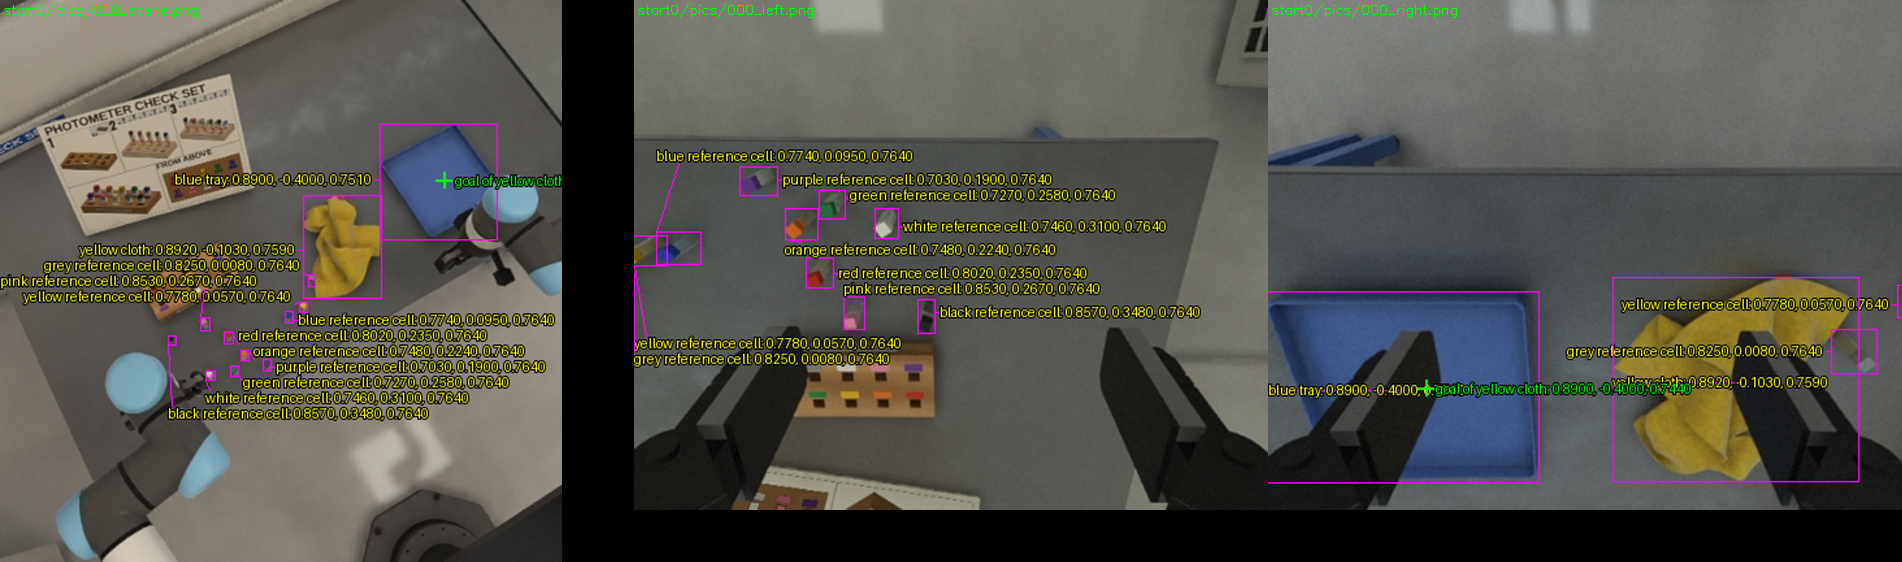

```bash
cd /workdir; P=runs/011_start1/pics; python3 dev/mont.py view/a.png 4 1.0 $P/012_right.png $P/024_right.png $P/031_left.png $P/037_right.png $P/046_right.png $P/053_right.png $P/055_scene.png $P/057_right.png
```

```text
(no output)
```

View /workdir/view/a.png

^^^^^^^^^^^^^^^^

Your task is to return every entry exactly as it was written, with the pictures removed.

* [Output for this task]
```bash
cd /workdir; P=runs/011_start1/pics; python3 dev/mont.py view/a.png 4 1.0 $P/012_right.png $P/024_right.png $P/031_left.png $P/037_right.png $P/046_right.png $P/053_right.png $P/055_scene.png $P/057_right.png
```

```text
(no output)
```

View /workdir/view/a.png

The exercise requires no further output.